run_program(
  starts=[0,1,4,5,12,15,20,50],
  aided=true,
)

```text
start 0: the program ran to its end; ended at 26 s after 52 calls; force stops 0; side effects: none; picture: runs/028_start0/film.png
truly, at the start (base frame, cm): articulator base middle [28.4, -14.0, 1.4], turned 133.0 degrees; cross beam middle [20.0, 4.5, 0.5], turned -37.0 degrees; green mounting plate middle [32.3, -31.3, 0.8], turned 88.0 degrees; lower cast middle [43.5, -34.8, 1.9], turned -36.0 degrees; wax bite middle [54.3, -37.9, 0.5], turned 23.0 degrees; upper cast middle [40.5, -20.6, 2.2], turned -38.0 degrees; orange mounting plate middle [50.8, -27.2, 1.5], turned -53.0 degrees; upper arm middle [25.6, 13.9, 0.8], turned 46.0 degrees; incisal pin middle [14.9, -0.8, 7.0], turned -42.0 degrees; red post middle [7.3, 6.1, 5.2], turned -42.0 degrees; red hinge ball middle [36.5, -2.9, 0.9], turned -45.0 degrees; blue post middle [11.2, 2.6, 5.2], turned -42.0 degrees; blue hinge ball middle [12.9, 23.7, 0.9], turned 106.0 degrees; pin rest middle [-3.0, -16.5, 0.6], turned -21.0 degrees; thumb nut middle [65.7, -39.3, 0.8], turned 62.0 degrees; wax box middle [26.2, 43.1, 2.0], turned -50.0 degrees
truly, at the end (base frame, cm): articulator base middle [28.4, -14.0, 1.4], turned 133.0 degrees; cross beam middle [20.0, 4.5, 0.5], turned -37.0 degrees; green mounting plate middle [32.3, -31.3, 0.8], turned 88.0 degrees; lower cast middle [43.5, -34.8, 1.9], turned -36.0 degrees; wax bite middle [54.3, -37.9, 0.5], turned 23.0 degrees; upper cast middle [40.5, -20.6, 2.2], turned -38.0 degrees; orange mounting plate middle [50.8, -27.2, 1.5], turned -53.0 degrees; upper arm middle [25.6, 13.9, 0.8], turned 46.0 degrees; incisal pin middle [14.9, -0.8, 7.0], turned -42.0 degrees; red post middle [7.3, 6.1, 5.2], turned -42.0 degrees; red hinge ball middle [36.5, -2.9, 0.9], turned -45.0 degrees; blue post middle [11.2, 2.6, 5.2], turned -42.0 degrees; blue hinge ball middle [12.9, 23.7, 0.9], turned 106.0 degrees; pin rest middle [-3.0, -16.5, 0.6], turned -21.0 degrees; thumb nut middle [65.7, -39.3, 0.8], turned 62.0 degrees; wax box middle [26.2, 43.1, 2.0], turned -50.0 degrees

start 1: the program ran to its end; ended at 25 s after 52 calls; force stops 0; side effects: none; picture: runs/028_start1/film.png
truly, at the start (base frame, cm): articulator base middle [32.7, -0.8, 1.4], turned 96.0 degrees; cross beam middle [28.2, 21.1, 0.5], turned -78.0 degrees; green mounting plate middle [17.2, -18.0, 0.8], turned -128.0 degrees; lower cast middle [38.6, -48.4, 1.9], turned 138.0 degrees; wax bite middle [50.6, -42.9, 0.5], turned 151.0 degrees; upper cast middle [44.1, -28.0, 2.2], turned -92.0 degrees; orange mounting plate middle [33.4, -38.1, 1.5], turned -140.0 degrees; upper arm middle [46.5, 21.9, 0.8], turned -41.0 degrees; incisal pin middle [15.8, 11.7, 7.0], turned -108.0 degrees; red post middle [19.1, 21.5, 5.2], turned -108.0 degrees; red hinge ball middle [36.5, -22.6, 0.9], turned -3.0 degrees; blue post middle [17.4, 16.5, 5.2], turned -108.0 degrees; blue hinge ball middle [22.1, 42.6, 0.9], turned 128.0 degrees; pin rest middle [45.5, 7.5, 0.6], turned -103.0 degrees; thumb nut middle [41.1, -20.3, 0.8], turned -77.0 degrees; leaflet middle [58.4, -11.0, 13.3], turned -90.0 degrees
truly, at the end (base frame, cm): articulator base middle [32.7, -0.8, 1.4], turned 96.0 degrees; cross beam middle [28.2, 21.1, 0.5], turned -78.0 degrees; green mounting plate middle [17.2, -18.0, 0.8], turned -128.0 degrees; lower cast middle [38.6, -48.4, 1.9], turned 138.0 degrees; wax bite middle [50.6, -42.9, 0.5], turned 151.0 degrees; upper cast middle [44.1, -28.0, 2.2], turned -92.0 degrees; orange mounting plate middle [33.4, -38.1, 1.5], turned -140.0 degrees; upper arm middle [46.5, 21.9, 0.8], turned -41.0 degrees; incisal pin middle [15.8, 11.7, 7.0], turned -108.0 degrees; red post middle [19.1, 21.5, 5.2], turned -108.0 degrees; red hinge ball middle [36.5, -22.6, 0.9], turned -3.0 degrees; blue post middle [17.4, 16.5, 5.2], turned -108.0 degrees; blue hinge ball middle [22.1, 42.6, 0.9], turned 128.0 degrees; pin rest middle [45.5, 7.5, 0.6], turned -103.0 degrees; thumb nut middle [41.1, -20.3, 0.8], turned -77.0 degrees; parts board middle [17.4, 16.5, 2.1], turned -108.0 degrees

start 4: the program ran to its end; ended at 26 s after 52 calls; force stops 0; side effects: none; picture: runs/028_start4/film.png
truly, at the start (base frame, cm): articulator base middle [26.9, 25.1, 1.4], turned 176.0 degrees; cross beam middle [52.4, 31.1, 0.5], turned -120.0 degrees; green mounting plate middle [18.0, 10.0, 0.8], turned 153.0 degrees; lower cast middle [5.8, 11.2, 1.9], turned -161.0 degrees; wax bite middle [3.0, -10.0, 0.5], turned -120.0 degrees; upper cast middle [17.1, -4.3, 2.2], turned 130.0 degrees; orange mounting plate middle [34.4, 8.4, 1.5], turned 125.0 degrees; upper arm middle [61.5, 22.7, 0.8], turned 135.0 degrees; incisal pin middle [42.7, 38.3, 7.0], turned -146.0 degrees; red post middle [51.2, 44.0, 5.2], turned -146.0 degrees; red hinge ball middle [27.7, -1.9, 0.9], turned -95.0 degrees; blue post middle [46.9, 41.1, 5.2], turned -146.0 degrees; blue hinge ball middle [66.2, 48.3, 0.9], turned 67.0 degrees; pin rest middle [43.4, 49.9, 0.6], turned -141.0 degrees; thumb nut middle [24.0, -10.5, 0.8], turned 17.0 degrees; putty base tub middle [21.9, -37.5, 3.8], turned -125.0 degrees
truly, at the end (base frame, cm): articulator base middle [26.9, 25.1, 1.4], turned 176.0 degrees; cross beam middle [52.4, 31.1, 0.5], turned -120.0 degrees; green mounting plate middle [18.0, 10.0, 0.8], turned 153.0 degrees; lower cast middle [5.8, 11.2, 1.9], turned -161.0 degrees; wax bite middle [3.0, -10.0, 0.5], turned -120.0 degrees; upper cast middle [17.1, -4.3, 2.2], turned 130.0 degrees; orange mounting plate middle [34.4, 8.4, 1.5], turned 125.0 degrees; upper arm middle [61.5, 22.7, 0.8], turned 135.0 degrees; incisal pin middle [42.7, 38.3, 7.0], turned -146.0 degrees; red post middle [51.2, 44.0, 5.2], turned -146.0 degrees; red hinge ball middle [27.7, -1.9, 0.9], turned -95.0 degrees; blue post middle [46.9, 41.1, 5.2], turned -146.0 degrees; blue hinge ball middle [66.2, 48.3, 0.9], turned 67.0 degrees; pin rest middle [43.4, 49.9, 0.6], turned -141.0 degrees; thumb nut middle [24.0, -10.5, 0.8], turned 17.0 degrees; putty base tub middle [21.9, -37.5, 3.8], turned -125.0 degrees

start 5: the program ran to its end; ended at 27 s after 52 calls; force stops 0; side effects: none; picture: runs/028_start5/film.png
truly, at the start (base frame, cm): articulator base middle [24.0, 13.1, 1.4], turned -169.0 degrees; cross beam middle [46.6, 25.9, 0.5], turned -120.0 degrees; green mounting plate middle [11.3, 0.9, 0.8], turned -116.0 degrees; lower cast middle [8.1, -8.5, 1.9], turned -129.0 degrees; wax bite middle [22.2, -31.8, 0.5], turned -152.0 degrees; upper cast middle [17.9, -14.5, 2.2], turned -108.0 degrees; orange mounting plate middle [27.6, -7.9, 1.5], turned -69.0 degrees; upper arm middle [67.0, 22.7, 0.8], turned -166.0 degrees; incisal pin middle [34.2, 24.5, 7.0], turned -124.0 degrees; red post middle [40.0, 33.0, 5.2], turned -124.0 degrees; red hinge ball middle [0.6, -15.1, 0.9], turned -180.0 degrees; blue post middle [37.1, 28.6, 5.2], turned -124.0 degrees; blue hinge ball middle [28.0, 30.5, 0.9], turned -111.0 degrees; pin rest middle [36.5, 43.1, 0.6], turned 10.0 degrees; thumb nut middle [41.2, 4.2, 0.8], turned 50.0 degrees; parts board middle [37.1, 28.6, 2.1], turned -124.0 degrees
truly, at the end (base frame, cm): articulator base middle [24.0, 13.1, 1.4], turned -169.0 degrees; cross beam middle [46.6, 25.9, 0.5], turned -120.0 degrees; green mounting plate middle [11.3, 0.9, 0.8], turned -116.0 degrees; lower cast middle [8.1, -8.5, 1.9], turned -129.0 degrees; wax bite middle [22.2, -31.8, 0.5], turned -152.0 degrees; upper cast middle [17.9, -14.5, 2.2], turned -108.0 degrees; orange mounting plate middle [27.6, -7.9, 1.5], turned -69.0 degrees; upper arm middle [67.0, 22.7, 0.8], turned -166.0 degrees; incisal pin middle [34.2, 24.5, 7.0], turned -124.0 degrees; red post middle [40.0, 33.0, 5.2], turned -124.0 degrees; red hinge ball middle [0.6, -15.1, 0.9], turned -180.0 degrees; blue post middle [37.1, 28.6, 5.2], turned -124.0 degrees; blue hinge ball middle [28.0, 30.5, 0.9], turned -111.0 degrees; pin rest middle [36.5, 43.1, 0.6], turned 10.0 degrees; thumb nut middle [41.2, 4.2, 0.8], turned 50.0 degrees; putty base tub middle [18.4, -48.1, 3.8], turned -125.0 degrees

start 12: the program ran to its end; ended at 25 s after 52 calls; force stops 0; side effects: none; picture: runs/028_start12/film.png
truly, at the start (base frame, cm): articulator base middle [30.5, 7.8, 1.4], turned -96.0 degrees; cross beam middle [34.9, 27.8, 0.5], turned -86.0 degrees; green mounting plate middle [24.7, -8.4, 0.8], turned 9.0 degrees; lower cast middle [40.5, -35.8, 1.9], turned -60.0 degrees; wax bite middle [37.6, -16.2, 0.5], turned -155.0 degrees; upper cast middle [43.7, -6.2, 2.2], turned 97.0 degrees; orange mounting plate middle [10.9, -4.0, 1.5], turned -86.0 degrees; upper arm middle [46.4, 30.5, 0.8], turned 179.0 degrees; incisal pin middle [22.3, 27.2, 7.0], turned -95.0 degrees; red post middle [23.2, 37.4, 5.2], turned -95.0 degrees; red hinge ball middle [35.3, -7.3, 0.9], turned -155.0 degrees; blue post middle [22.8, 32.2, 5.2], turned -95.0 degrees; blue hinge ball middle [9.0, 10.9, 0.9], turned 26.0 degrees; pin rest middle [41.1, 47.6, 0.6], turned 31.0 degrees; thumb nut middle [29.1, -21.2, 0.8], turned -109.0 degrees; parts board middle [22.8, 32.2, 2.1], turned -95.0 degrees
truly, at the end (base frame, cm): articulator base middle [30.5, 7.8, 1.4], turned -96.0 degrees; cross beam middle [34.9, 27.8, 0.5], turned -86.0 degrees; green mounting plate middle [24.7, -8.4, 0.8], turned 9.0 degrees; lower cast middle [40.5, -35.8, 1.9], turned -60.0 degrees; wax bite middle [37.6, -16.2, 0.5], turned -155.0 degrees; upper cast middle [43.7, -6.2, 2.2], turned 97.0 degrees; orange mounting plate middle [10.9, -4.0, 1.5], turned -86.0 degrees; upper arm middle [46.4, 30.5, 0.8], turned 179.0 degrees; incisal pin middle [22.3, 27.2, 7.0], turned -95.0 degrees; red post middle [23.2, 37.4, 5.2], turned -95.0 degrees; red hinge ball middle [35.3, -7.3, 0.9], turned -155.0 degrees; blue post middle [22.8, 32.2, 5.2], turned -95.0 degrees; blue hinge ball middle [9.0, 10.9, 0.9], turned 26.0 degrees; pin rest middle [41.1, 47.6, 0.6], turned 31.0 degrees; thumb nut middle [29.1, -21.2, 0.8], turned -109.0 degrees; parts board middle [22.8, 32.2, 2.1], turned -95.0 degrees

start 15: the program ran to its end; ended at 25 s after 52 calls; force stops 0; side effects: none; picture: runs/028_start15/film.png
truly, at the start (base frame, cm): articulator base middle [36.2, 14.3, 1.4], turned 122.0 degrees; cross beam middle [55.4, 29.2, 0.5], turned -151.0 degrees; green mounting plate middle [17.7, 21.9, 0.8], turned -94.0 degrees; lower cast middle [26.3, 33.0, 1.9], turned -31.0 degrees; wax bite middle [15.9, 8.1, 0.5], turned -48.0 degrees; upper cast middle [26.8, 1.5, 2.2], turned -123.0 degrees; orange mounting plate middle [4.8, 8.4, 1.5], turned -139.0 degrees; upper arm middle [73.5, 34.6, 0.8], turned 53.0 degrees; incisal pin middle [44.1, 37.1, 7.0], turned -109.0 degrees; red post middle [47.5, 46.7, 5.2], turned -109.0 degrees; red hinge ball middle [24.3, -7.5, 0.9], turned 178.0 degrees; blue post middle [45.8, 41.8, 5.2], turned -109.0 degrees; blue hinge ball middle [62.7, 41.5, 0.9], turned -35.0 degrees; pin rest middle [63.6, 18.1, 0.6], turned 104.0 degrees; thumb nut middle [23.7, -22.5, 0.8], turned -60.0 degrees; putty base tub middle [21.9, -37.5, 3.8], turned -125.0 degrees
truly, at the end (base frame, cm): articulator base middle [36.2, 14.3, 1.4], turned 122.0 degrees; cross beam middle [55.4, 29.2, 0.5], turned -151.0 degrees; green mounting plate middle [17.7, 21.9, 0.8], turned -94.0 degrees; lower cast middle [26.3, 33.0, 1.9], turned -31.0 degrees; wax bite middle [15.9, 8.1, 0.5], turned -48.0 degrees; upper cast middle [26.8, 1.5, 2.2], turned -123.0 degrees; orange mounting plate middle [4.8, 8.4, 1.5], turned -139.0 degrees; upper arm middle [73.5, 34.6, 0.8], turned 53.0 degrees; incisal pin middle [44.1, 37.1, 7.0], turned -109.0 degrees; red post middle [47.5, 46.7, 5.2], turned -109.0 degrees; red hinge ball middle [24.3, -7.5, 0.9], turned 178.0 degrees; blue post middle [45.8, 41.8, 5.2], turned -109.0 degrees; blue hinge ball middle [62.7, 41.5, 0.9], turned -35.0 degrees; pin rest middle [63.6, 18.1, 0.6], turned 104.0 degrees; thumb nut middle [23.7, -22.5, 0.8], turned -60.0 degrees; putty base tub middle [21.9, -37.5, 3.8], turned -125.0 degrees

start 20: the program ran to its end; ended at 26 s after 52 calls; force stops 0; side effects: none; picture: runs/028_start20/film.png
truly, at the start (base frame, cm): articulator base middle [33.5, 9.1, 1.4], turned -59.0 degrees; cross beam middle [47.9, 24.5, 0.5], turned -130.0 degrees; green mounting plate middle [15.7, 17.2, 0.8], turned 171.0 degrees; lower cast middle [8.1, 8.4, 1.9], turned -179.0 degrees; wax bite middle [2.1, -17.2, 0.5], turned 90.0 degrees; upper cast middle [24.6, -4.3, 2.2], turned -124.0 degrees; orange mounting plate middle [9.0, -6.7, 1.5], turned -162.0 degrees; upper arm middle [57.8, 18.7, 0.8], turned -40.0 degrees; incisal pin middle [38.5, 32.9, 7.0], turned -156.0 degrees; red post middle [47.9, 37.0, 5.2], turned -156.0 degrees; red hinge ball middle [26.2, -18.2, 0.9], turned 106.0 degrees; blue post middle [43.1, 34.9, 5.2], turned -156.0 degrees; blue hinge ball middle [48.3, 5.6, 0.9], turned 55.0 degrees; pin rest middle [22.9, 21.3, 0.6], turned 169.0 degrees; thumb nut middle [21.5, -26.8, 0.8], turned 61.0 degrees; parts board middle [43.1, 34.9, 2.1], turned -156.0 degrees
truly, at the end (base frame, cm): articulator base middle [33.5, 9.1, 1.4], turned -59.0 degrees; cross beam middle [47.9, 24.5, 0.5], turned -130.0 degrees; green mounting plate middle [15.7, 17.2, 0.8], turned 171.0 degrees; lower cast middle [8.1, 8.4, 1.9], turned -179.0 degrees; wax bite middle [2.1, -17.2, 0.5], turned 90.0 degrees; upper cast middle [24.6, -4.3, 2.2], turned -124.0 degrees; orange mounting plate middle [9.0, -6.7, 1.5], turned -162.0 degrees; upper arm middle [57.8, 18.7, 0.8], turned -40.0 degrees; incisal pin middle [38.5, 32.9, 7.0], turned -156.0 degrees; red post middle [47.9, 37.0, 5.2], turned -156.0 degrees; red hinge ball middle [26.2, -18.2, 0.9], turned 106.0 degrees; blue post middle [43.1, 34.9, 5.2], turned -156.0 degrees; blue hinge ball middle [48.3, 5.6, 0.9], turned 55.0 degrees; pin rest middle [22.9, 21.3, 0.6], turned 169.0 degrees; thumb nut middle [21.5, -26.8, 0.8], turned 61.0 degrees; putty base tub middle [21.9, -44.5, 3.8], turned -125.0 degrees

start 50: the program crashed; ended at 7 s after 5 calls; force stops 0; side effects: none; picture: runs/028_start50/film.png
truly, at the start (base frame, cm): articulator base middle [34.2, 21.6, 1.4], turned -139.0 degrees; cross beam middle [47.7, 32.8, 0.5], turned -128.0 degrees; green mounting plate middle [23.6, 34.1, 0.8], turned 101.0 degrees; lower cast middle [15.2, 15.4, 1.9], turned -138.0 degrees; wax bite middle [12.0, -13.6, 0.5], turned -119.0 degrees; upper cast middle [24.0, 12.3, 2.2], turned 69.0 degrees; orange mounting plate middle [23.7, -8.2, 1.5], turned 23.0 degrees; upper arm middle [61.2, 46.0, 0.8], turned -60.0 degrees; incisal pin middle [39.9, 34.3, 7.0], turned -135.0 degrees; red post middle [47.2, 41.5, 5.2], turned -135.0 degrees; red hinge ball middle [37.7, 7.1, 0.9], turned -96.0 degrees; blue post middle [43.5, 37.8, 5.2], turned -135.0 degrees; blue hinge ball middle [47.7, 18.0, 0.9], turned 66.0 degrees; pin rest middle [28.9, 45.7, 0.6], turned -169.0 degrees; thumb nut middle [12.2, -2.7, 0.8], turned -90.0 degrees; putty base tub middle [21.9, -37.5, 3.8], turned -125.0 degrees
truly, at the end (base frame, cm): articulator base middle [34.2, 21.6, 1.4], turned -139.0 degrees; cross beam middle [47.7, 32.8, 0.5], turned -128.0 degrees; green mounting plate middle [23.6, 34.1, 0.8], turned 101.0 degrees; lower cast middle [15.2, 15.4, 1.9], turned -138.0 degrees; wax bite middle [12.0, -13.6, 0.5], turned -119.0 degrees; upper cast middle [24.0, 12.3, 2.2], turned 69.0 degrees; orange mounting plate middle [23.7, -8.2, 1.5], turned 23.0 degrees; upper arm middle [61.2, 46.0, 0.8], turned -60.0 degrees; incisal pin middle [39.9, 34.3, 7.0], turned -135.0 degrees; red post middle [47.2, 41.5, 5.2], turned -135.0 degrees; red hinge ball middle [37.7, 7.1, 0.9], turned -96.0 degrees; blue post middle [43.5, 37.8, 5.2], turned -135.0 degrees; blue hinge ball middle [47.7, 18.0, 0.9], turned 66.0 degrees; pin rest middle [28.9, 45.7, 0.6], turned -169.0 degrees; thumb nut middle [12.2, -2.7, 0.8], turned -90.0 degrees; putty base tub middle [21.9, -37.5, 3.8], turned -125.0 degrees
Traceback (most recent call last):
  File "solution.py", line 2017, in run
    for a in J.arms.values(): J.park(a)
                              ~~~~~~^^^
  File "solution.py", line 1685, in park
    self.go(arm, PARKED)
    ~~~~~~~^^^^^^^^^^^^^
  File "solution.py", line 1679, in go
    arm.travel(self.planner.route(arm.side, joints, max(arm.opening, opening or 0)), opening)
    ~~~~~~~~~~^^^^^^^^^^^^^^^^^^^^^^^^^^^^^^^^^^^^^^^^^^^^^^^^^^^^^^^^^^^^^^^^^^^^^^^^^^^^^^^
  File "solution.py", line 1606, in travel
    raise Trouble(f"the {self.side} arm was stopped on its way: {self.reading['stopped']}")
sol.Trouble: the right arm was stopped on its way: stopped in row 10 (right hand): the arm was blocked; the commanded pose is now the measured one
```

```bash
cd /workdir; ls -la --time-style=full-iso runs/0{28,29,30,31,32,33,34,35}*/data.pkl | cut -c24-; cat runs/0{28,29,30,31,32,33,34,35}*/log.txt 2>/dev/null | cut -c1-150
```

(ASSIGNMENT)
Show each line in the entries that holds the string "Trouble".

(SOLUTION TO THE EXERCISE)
    raise Trouble(f"the {self.side} arm was stopped on its way: {self.reading['stopped']}")
sol.Trouble: the right arm was stopped on its way: stopped in row 10 (right hand): the arm was blocked; the commanded pose is now the measured one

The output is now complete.